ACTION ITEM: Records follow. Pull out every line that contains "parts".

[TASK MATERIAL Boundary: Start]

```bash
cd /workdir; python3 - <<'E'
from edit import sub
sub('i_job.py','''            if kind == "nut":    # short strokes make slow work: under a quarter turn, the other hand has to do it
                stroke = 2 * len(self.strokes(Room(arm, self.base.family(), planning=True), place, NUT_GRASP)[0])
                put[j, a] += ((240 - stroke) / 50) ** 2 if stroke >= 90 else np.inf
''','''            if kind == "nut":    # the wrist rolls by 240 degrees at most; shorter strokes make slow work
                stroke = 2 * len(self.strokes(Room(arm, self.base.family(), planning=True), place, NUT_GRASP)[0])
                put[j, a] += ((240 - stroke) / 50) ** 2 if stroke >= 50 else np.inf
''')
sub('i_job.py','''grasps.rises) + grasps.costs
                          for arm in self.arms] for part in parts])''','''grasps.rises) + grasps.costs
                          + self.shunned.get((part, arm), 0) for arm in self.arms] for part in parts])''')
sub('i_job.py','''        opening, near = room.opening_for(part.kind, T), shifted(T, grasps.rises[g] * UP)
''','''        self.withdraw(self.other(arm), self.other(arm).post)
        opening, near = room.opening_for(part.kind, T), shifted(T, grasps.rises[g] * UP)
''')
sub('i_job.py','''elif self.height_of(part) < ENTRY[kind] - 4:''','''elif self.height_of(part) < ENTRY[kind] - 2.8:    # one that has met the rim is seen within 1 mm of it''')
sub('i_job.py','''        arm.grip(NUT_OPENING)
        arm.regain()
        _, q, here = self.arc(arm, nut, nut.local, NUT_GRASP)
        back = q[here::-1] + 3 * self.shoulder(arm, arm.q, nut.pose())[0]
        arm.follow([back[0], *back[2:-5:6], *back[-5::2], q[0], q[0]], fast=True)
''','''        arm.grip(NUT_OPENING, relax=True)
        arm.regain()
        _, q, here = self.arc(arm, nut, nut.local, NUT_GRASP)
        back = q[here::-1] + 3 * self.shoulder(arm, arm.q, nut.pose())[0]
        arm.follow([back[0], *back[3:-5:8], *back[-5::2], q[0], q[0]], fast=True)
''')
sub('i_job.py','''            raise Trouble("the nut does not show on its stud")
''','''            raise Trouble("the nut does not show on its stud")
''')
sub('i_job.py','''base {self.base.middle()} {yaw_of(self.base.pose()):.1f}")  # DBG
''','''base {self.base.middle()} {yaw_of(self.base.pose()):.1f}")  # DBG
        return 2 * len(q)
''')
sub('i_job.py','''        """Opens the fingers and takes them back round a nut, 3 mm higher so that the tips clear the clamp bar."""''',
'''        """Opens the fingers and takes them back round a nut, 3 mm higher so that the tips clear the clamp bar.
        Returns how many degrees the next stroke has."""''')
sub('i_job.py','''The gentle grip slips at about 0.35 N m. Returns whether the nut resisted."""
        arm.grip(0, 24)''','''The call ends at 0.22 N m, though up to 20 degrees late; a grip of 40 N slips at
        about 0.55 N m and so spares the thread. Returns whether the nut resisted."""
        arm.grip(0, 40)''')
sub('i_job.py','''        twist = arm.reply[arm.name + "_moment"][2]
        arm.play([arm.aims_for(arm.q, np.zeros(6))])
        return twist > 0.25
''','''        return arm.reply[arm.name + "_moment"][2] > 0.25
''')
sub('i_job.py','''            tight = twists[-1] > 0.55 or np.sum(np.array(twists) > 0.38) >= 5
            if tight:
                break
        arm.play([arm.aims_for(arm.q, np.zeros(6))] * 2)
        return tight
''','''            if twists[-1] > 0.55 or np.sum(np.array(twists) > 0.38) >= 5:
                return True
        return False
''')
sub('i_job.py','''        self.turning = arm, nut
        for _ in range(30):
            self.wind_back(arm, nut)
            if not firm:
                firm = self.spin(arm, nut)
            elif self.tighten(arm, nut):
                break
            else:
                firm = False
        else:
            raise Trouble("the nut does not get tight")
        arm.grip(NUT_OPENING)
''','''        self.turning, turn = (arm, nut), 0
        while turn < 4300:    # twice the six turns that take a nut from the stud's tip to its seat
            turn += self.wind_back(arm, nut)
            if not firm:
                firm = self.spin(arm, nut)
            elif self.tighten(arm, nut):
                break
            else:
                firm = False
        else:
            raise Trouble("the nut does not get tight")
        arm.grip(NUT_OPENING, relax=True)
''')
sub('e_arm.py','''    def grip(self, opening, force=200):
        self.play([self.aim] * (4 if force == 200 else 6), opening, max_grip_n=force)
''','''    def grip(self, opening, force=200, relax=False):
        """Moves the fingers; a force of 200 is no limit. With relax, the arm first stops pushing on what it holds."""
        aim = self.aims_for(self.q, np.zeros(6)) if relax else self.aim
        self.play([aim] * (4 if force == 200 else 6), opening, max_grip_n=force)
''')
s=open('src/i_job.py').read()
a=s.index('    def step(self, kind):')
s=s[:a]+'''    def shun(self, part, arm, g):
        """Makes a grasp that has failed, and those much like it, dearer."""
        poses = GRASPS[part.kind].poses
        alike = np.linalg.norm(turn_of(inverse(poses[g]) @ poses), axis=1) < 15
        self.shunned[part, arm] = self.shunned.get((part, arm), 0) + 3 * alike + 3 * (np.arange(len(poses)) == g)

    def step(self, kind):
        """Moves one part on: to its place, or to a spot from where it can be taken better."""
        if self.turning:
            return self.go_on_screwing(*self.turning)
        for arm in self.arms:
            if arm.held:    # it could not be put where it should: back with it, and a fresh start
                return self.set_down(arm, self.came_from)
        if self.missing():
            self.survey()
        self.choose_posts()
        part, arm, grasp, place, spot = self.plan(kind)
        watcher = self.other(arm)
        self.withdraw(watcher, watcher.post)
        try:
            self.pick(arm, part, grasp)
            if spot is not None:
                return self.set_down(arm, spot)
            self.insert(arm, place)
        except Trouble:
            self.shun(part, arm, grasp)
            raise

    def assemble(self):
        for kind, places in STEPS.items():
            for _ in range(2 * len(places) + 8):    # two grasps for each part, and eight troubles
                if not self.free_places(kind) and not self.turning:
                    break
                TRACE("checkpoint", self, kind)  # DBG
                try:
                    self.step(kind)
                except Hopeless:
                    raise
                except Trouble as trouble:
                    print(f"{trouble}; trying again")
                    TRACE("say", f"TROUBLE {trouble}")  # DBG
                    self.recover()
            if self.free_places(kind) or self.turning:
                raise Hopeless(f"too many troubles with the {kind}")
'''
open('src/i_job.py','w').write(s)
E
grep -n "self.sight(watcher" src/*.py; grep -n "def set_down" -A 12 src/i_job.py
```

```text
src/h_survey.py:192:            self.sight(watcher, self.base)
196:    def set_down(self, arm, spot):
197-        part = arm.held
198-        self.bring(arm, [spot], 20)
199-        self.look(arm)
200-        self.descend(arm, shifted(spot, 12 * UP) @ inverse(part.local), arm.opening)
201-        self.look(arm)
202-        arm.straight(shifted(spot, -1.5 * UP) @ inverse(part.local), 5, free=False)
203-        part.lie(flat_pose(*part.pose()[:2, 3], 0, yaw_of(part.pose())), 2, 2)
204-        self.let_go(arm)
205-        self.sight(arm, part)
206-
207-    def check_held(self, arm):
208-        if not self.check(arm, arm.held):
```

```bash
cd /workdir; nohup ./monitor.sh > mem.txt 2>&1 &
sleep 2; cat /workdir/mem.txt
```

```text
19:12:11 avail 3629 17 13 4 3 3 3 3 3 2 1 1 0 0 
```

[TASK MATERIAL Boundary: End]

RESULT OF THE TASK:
                          for arm in self.arms] for part in parts])''','''grasps.rises) + grasps.costs
                          + self.shunned.get((part, arm), 0) for arm in self.arms] for part in parts])''')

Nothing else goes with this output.